Unfortunately, today’s ruling goes in the other direction. Writing for the Eleventh Circuit, Judge Brasher concluded that the CTA falls within Congress’s power under the Commerce Clause:

We can safely say that the CTA facially regulates economic activity. The statute is specifically directed at domestic companies created under the laws of a state and foreign companies registered to do business in the United States… By requiring these corporate entities to provide beneficial ownership information, the CTA regulates how they operate and the level of secrecy with which they do business.

We are not sure about facially, but the CTA clearly does not regulate economic activity, or any other activity. The word “commerce” does not appear in the statute. The reporting requirements are triggered when a corporation is formed, not when it does anything.
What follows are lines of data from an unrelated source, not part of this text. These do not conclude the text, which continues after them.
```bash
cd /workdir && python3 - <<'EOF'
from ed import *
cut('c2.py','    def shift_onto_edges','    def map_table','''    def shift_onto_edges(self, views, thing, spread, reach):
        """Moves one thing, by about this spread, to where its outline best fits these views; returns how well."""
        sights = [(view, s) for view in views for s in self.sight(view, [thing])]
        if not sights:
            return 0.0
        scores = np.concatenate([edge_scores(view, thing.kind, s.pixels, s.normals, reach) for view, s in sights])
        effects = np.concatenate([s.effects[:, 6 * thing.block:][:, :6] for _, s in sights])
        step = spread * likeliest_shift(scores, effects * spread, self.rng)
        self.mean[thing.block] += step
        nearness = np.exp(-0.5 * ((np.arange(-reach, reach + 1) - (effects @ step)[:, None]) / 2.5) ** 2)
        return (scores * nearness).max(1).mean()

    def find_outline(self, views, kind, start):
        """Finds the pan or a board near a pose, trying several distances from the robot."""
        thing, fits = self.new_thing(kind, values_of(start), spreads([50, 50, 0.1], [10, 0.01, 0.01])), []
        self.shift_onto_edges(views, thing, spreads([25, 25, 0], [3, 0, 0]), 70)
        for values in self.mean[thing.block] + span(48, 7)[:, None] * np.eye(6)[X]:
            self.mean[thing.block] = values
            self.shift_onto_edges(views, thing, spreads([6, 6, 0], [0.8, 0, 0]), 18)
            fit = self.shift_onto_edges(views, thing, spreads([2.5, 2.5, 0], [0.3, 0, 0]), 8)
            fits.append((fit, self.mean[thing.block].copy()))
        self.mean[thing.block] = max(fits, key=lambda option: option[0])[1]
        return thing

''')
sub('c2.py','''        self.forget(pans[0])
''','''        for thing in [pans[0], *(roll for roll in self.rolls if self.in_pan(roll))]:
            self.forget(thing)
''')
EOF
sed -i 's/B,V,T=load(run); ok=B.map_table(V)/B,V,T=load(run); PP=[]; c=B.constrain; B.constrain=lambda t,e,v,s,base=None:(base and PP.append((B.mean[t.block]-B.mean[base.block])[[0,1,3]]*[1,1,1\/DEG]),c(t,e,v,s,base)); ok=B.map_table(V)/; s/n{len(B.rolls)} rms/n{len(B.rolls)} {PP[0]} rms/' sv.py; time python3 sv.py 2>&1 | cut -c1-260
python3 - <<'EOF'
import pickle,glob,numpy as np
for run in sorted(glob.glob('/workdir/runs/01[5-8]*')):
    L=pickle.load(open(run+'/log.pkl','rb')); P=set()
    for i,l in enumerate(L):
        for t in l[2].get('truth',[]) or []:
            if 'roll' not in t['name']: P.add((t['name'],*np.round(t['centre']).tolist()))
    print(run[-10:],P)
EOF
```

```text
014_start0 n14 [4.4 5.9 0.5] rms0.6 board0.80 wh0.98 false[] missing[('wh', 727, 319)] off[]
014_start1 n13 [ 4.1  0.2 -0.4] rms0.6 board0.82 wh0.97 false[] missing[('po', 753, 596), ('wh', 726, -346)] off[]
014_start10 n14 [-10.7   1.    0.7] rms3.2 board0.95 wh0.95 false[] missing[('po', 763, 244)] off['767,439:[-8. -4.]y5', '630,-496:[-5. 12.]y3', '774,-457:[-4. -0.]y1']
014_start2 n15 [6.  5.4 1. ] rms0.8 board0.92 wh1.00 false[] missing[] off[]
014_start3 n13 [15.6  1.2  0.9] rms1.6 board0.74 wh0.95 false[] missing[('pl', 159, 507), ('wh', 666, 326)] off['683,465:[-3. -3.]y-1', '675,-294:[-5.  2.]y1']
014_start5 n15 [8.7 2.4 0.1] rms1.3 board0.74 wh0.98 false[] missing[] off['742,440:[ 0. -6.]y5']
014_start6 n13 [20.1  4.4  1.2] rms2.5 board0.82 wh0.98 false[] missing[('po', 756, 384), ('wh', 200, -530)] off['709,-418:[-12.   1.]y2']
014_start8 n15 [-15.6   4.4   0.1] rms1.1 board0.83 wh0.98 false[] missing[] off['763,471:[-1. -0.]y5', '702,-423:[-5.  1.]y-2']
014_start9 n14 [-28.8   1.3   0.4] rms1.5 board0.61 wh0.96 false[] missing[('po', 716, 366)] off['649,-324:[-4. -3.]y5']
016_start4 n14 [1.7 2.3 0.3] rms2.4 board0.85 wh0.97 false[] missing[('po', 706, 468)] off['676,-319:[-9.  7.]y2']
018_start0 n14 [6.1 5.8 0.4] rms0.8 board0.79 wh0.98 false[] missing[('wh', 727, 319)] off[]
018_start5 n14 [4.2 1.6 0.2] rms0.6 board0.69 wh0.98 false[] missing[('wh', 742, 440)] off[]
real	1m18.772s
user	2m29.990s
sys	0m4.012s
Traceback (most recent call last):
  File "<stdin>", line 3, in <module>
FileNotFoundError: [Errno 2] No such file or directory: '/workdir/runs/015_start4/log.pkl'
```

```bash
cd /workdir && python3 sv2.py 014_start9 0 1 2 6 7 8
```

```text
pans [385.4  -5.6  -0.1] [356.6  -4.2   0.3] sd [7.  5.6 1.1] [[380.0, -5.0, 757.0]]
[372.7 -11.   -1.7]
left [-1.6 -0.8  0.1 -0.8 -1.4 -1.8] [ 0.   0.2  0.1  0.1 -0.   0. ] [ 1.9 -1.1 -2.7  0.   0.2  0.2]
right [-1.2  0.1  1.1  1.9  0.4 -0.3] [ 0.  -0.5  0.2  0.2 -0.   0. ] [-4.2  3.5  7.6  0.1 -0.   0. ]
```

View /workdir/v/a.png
And many of the corporations targeted do not engage in commercial activity – they are personal residences and homeowner’s associations, etc.

At its core, the CTA identifies a large group of individuals – a 100 million or so “beneficial owners” – and requires them (or, more specifically, the legal entity they are affiliated with) to submit their personal information to assist with law enforcement – in this case cracking down on money laundering.
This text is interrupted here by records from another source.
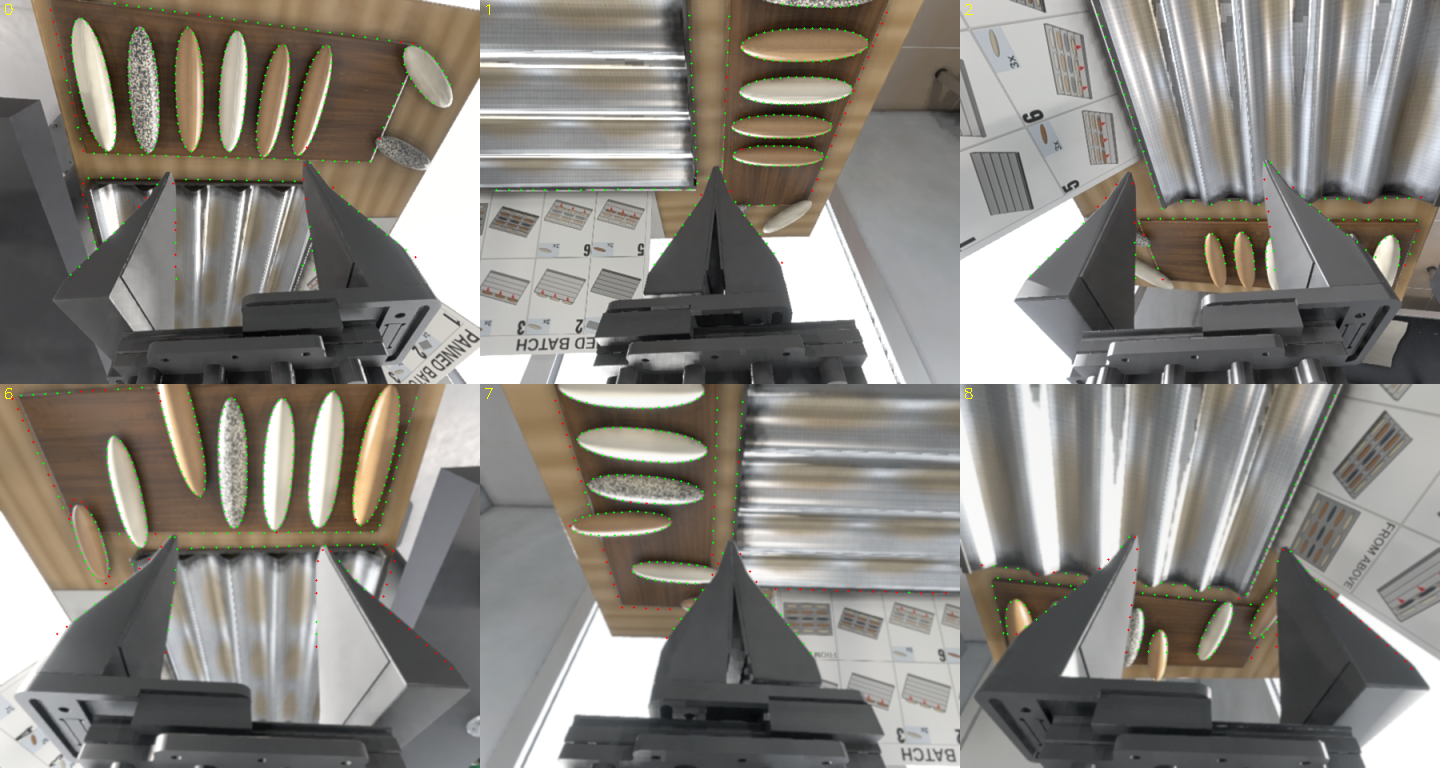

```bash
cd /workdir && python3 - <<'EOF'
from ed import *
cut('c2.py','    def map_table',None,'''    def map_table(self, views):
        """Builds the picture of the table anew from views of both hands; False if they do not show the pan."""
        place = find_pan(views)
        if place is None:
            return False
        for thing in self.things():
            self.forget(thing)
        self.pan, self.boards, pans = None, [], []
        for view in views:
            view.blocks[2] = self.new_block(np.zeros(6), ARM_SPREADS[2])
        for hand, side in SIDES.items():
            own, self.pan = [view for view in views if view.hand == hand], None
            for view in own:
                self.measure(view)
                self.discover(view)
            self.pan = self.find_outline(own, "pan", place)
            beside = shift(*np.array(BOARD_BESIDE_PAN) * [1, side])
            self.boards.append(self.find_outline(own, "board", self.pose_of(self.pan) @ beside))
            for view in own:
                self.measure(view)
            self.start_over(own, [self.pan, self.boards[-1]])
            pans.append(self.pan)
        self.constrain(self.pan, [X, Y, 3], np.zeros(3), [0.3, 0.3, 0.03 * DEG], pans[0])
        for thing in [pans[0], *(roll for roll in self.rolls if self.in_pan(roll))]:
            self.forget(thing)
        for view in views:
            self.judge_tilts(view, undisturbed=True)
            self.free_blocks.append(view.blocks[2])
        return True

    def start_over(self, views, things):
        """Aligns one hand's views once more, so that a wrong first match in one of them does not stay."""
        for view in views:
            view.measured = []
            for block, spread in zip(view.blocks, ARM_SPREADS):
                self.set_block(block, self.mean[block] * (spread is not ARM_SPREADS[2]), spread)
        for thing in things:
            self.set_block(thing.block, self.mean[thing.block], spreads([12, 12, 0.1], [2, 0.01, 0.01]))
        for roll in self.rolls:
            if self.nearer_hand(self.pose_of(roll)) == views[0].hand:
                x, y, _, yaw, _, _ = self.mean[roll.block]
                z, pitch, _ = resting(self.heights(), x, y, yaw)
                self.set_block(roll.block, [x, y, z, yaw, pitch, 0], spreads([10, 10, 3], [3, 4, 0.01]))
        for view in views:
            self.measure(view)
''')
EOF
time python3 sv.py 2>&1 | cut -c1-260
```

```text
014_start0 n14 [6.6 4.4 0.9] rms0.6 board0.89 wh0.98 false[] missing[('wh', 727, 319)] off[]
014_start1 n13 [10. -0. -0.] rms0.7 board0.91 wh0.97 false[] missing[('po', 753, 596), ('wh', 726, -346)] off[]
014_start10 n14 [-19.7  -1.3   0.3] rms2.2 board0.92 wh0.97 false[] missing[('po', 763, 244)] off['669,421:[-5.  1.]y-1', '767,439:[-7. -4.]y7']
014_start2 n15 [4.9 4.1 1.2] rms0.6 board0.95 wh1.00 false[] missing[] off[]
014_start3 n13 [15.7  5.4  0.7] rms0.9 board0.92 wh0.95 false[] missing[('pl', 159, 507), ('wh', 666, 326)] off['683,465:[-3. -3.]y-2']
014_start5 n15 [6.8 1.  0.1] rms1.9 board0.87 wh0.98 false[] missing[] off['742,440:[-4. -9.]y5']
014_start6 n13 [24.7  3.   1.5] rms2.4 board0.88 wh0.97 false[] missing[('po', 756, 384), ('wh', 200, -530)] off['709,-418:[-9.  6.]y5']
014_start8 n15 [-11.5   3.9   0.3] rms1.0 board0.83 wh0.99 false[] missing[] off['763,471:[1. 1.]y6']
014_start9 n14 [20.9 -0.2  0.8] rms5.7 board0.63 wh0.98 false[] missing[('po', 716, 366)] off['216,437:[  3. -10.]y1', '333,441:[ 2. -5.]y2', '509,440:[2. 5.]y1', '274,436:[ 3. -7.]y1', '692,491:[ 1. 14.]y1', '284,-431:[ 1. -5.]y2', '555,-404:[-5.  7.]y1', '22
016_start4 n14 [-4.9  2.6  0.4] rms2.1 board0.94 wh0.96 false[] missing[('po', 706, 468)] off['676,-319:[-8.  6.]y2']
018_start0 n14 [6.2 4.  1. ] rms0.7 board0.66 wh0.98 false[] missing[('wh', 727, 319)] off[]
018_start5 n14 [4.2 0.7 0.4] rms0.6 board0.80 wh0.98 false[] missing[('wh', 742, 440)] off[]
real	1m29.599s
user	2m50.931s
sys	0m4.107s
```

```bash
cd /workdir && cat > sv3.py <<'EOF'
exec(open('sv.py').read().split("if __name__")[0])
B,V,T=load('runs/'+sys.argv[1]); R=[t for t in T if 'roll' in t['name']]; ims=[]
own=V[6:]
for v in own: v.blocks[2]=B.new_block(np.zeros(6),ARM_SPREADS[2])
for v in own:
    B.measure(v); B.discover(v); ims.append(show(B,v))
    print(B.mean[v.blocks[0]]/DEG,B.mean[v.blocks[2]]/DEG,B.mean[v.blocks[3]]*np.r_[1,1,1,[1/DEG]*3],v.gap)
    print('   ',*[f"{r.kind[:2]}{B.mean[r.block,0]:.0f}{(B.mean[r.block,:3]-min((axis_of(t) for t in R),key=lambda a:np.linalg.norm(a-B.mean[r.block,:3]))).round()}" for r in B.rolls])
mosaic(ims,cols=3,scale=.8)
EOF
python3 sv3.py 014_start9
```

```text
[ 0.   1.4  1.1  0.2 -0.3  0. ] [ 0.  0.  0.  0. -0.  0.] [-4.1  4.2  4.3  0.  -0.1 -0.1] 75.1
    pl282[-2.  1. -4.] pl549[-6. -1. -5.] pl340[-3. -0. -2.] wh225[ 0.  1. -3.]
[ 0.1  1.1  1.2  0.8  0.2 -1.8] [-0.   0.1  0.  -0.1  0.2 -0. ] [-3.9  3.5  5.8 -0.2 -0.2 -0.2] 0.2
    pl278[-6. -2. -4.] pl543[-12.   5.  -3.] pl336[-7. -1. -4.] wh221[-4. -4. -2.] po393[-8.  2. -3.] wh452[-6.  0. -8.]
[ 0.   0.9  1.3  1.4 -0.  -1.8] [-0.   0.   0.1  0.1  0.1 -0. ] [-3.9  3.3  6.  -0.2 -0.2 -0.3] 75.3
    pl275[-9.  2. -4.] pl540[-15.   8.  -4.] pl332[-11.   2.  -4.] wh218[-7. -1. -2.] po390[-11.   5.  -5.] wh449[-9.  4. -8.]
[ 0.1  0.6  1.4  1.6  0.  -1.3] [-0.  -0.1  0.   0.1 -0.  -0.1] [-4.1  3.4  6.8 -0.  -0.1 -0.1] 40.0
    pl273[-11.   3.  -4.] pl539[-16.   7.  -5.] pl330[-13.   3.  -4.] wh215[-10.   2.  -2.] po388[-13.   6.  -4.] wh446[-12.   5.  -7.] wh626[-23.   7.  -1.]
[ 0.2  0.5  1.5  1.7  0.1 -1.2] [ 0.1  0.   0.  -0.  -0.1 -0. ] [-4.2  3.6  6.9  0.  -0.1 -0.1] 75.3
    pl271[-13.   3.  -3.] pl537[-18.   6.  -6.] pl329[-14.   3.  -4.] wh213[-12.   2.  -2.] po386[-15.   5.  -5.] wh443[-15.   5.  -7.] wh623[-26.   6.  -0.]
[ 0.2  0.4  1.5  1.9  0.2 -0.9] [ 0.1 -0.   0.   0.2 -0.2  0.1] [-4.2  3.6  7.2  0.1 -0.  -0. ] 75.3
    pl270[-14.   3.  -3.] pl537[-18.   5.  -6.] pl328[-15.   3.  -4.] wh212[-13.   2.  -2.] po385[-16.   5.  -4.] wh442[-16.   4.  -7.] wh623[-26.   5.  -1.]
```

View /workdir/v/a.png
Nonetheless, the court also rejected Fourth Amendment challenges, finding that the CTA’s reporting requirements are reasonable because they’re uniform, limited in scope, and subject to privacy protections:

It is a uniform reporting requirement applied to all businesses that meet the CTA’s definition of ‘reporting company.’ There is nothing arbitrary or discretionary about its application… The information it requires is ‘sufficiently described and limited in nature’ and is no more detailed than the reports in Shultz.

When did “uniform” became a substitute for reasonable and warranted? Is an unconstitutional law exempt from scrutiny if it’s broadly applied? Moreover, the Court appears to hold that because some legal entities are engaged in illicit behavior, all legal entities (and their beneficial owners) can be treated as suspects. As S-Corp noted in a previously filed amicus brief, no other federal information-collection statute presents comparable privacy risks without significant protections against abuse.
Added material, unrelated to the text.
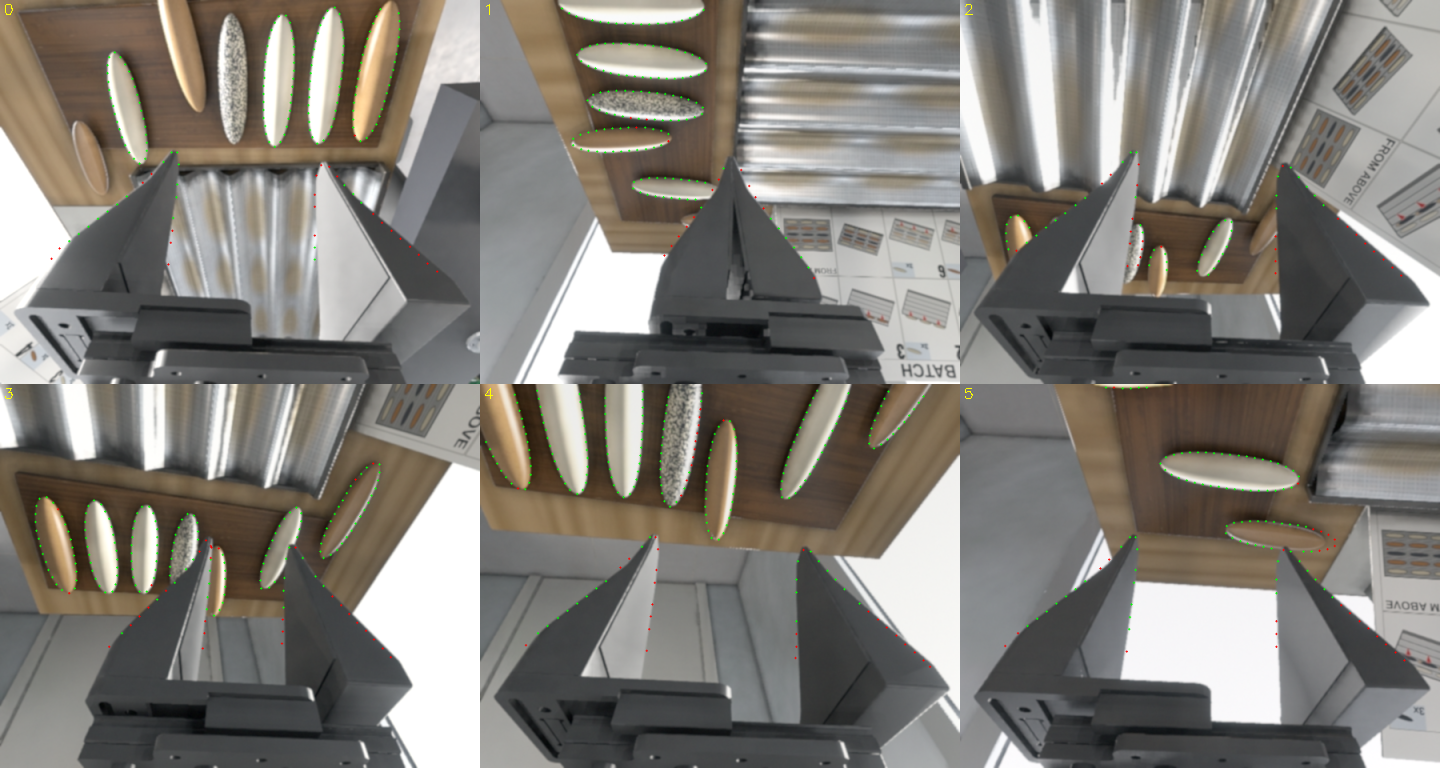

The court’s casual treatment of serious constitutional concerns may help in the long run. A more rigorous ruling would be less likely to be granted cert, while their treatment of commerce clause and Fourth Amendment concerns is out of synch with the Supreme Court’s current membership.

The path to success just moved forward one step. It would have been better for the Eleventh Circuit to uphold the lower court’s ruling, but either way this issue was headed to the Supreme Court, and the weakness of today’s adverse ruling may be a benefit in the end.

Meanwhile, the interim final rule issued by FinCEN last spring remains in place. That rule exempted US companies and US citizens from the CTA’s reporting requirements. Treasury has promised to issue final rules within the year (Is that 2025 or twelve months? Not sure.) and S-Corp has been encouraging them to issue the rules and publicly purge the existing database of beneficial ownership information at the same time.  According to FinCEN, about half the targeted 32 million entities filed under the CTA, and that data is still on the CTA’s books. Purge away is what we say.

Today’s reversal is disappointing, but it’s not the end of the story. The limited scope of FinCEN’s current rules combined with continued legislative advocacy and potential Supreme Court review means we have multiple paths forward. Much more to come.